Sonntag, 26. Juni 2022
Töpfersturm
Um 2010


Aufgrund eines überzeugenden Sanierungskonzeptes konnte der Buchhändler vor einigen Jahren den denkmalgeschützten Töpfersturm, der vom Friedhof her die Waltershäuser Altstadt überragt, vergleichsweise billig erwerben. Ein über 500 Jahre alter doppelgeschossiger Ring aus Sand- und Kalksteinen (Innendurchmesser sieben Meter) trägt ein spitzbedachtes Achteck aus Fachwerk, das nochmals zwei Geschosse bietet.
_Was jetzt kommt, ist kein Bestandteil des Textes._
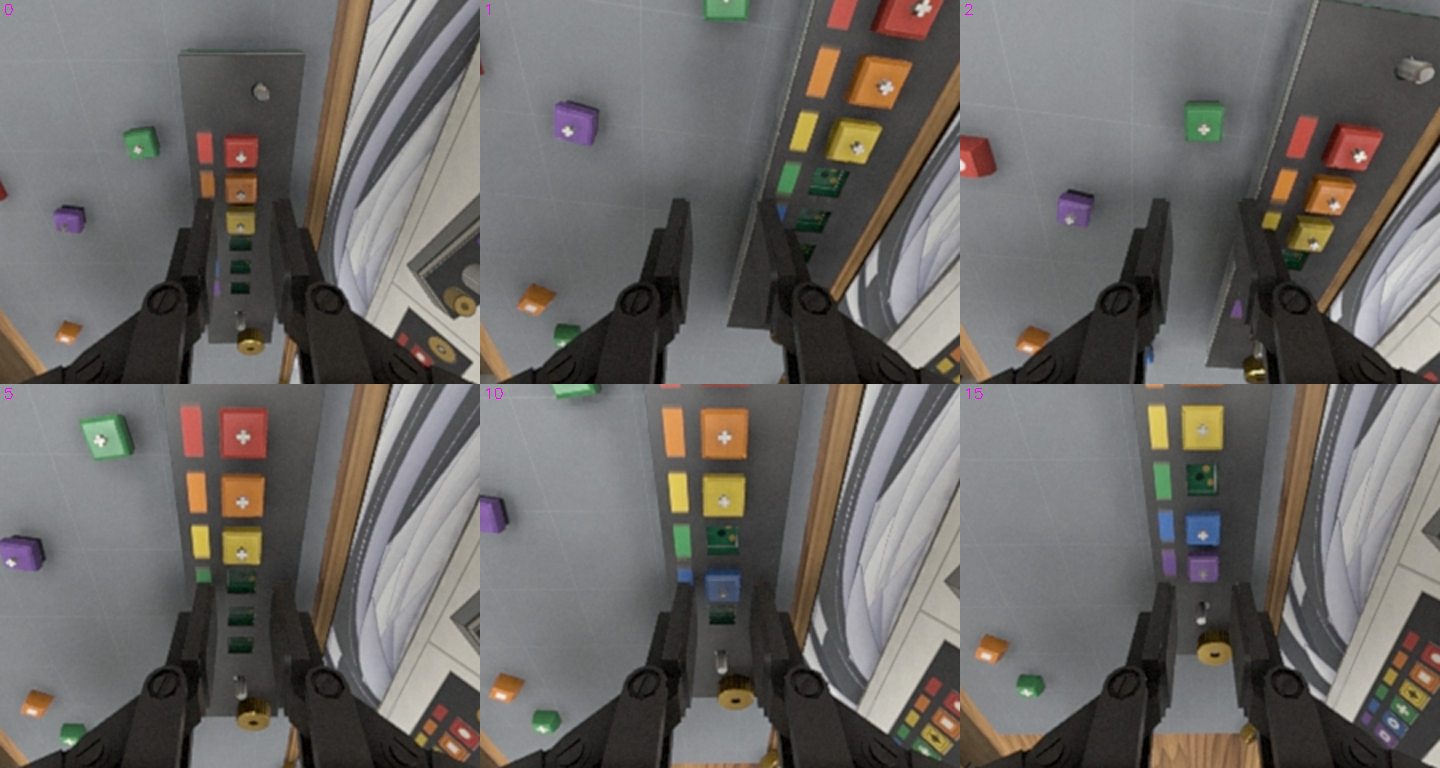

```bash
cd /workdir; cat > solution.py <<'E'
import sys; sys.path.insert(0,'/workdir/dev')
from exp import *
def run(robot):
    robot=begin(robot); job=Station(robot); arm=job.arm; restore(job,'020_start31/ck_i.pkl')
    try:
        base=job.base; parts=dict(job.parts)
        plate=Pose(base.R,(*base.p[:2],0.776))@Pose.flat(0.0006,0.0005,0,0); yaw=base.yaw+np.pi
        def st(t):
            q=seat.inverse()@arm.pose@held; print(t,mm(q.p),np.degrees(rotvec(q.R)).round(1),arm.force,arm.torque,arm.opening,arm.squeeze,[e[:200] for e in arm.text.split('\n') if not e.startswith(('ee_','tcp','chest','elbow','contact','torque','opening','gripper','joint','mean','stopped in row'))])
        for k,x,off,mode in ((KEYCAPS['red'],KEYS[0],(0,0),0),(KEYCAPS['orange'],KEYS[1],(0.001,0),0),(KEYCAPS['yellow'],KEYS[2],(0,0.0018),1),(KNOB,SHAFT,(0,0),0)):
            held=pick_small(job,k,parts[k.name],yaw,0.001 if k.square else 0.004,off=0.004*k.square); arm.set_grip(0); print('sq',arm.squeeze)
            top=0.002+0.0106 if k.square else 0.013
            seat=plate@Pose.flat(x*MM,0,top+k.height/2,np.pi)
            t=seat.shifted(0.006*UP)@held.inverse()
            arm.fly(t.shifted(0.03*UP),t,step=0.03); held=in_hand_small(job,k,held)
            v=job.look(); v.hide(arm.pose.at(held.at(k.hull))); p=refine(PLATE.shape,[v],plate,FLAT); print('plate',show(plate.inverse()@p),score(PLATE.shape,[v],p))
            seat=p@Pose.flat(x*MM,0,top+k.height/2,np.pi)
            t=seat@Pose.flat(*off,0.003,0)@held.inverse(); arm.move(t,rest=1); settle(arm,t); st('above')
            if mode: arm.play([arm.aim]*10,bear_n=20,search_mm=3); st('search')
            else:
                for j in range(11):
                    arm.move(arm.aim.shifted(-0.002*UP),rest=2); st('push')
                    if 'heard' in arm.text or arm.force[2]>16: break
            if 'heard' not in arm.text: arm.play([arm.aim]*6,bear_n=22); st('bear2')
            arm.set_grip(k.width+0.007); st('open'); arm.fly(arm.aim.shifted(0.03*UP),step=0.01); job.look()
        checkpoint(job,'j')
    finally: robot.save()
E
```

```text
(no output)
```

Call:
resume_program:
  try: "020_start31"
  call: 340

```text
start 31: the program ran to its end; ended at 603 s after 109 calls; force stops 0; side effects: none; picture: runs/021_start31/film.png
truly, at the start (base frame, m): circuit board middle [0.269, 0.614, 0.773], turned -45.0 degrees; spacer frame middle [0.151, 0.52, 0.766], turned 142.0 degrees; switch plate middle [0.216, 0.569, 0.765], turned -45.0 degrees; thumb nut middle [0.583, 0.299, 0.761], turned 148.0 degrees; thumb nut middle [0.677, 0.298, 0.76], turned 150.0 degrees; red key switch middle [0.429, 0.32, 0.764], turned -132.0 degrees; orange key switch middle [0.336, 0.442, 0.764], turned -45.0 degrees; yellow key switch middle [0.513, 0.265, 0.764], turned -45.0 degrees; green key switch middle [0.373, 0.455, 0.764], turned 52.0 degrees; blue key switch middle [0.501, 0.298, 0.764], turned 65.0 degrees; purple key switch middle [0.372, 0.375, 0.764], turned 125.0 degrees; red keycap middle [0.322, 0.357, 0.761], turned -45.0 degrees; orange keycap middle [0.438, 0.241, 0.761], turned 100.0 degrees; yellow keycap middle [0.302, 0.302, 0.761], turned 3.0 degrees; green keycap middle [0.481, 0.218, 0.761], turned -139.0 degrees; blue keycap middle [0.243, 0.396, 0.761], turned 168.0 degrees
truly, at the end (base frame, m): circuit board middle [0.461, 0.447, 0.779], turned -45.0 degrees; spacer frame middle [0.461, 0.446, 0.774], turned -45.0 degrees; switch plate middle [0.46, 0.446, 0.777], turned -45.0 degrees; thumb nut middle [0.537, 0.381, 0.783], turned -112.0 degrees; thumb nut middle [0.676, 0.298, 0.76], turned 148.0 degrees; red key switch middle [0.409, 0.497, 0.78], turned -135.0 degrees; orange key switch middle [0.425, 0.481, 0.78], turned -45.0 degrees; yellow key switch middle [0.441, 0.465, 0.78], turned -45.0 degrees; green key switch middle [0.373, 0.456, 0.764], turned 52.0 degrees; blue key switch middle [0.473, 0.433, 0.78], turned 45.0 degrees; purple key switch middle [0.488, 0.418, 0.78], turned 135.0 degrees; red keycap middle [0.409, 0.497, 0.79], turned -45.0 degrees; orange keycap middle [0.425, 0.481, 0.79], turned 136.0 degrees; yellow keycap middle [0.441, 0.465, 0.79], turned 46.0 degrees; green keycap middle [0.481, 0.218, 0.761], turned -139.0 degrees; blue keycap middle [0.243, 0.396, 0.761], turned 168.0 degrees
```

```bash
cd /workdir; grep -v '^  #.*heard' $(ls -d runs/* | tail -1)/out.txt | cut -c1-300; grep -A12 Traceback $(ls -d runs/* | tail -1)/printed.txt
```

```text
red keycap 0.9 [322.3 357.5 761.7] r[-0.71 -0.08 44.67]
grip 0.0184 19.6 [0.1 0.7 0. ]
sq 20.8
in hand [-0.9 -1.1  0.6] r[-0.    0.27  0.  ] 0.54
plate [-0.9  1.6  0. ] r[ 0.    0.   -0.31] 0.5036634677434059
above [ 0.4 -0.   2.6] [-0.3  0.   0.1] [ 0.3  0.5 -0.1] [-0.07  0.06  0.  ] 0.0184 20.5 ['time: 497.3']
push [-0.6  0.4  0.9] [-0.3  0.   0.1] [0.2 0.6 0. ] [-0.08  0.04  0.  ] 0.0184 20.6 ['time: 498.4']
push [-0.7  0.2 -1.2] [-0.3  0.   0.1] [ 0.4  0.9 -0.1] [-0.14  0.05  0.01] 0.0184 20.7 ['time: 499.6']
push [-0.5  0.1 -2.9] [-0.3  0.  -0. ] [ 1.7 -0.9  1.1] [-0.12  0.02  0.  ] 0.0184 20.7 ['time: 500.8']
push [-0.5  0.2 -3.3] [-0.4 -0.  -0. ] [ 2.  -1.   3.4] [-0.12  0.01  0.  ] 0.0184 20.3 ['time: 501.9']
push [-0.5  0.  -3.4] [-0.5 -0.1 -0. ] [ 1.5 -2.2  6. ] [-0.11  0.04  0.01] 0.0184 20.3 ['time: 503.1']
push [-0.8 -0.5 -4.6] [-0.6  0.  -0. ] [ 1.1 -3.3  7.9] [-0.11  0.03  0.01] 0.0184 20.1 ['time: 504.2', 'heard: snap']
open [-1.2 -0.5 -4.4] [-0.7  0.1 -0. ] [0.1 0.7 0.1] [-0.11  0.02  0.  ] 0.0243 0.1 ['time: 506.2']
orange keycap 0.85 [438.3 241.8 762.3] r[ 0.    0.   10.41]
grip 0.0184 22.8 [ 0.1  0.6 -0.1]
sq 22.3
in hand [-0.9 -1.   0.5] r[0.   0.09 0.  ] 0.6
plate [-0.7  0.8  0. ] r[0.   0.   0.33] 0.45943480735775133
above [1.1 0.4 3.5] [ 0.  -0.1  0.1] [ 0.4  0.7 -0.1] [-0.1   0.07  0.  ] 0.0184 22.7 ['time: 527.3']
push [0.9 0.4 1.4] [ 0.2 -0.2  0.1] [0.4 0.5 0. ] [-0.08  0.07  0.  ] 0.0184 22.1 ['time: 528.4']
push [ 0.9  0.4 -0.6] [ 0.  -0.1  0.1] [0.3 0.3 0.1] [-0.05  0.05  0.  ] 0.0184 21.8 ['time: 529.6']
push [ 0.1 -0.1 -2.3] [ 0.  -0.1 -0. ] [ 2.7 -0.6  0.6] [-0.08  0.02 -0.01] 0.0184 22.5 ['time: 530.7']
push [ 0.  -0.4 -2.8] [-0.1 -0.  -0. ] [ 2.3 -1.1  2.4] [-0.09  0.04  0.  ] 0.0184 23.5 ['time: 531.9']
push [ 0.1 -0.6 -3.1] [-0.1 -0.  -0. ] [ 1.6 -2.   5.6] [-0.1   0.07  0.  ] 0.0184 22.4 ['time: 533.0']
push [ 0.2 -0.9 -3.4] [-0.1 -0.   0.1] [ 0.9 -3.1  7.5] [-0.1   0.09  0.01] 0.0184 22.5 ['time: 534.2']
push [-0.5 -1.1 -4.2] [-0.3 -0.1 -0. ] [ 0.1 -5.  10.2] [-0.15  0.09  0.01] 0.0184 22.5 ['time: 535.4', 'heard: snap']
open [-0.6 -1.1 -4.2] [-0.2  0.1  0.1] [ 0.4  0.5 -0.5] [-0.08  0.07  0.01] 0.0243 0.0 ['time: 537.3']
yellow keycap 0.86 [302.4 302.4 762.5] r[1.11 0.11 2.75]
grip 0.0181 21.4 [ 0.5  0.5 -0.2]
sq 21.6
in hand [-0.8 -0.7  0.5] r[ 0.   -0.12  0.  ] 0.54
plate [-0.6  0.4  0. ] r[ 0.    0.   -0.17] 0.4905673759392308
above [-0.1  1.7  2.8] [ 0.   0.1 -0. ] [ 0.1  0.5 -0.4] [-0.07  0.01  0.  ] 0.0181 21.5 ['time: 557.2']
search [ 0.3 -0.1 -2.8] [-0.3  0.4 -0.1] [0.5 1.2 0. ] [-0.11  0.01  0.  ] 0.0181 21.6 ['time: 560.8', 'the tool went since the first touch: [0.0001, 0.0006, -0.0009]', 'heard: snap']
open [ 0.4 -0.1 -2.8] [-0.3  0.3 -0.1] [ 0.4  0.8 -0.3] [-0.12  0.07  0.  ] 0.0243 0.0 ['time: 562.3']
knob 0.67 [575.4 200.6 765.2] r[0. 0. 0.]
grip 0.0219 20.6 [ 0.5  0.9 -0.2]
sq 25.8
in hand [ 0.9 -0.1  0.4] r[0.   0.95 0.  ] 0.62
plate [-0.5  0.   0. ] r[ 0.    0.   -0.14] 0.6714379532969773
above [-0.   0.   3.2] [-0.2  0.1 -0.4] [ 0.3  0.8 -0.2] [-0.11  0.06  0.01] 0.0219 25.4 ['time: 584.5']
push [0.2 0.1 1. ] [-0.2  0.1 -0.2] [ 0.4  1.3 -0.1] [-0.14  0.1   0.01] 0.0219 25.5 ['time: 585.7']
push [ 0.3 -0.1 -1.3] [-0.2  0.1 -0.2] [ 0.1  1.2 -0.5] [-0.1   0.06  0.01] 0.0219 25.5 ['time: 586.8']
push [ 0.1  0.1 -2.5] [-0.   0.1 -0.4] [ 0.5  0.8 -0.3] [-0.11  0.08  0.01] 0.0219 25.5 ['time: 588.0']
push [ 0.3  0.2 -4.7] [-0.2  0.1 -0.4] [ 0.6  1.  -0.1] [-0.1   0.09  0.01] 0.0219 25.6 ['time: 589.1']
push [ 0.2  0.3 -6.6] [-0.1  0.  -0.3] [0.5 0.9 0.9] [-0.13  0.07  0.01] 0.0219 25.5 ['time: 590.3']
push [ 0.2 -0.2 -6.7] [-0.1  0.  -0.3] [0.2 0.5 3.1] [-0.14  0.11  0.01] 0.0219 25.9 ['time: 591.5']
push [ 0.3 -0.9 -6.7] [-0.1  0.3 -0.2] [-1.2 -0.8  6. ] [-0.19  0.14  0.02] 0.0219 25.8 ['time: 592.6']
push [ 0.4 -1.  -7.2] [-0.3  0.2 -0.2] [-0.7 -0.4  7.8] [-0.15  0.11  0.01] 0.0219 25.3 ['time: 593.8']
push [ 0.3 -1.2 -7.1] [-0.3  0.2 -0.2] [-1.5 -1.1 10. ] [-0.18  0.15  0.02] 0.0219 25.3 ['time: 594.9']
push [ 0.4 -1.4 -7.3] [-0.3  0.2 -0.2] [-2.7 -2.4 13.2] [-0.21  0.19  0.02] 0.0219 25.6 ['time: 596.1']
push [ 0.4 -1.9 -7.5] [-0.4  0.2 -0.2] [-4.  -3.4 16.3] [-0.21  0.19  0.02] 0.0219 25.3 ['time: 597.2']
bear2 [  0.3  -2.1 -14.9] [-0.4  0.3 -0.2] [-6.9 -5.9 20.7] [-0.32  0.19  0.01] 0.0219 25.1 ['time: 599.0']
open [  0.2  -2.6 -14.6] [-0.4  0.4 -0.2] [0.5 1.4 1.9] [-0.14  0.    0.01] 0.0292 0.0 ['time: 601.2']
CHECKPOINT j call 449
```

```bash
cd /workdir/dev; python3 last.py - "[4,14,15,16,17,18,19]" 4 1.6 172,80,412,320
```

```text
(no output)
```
Auf einem hübschen Ölgemälde des jungen Friedrich Holbein von 1884 ist die Wetterseite mit roten Biberschwänzen verkleidet; heute sind es ringsum graue Schieferschindeln. Wasseranschluß und Kamin waren vorhanden, denn der Töpfersturm wird seit Jahrzehnten zum Wohnen benutzt. Nachdem er noch ein Mehrfaches des Kaufpreises und viel Arbeit in den Innenausbau steckte, wohnt der Buchhändler – ein gelernter Schlosser – nun selber mietfrei dort.

Als erwerbsloser Hüttenbewohner kann ich ihn nur beneiden. An solchem Gemäuer würden sich die Gothaer Fallbeilmanager die Birnen einrennen oder zumindest anbrennen, ließe ich doch sofort eine Pechnase über der Vortreppe ein. Nach Südwesten genösse ich den Aufblick zum Schloß. Da es angestrahlt wird, könnte ich es die ganze Nacht hindurch kostenlos betrachten. Den Strom zahlt ja »die Stadt« – eine der tröstlichen kostenlosen Abstraktionen. Ins kupferfarbene Licht getaucht, wirkt das Schloß seltsam unbegreiflich: mal auf die Altstadt drückend, dann wieder unnahbar, wie entrückt. Als Buchhändler würde ich meiner Kundschaft weismachen, Kafkas Roman Das Schloß sei in der Waltershäuser Töpfersturmschreiberstube entstanden. Daher die Unzugänglichkeit, ja Ungenießbarkeit sowohl der darin geschilderten Residenz wie des ganzen Textes.

Gen Osten böte mir die Turmuhr der Stadtkirche kostenlos die Zeit. Schlüge sie jäh die letzte Stunde, wäre es kein Grund zur Panik. Die Flügeltür der Friedhofskapelle, wo sich öfter silbern lackierte Kastenlimousinen beim Be- und Entladen beobachten lassen, liegt keine 20 Meter entfernt auf der anderen Straßenseite. Rechtzeitig ein Drahtseil gespannt, könnte ich von meiner Dachluke aus an einer Laufkatze in einer Kiste schaukelnd friedlicheren Zeiten entgegengleiten, ohne meine bestattungspflichtigen Anverwandten mit Taxe zu belasten.